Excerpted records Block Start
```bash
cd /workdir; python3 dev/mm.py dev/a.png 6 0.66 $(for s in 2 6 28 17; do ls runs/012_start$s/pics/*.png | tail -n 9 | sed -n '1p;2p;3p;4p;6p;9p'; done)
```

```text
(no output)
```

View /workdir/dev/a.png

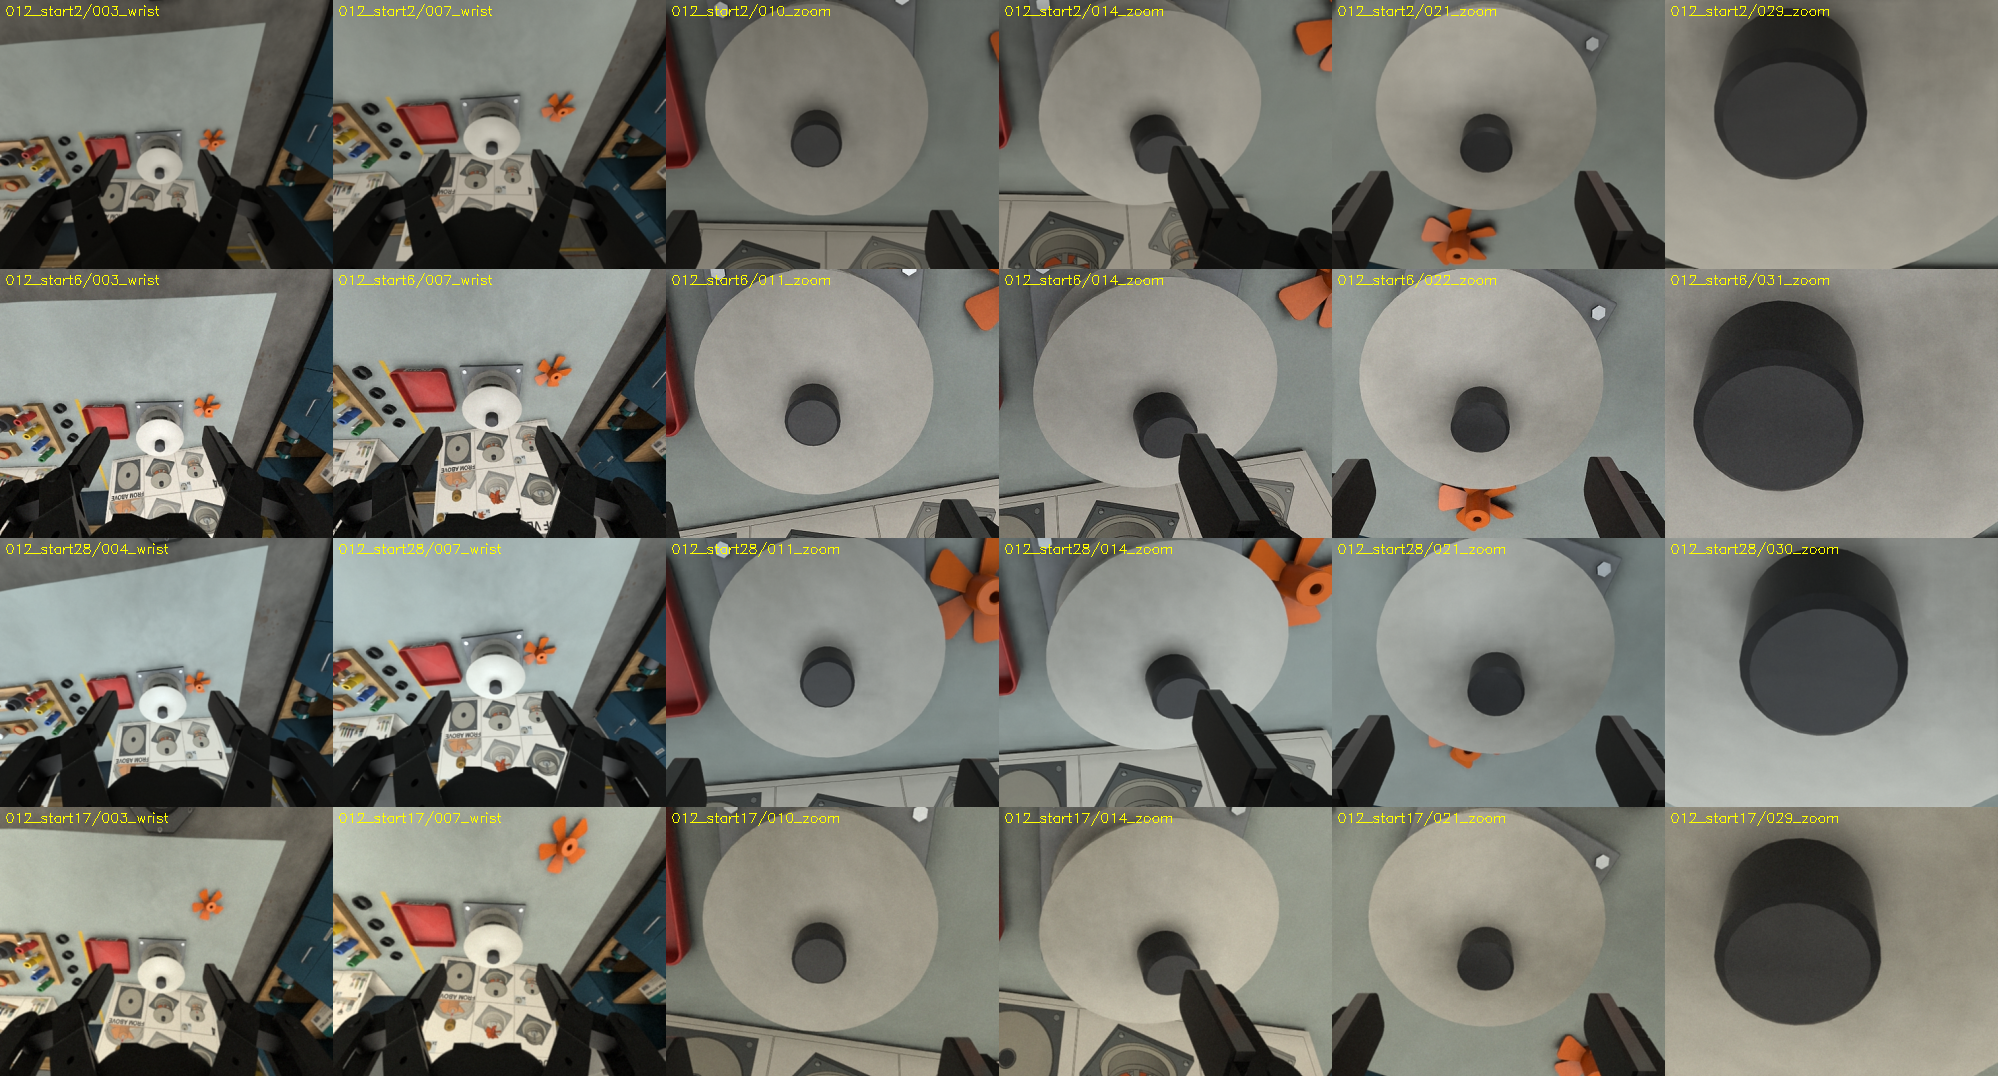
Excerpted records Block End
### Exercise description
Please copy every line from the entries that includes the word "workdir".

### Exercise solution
cd /workdir; python3 dev/mm.py dev/a.png 6 0.66 $(for s in 2 6 28 17; do ls runs/012_start$s/pics/*.png | tail -n 9 | sed -n '1p;2p;3p;4p;6p;9p'; done)
View /workdir/dev/a.png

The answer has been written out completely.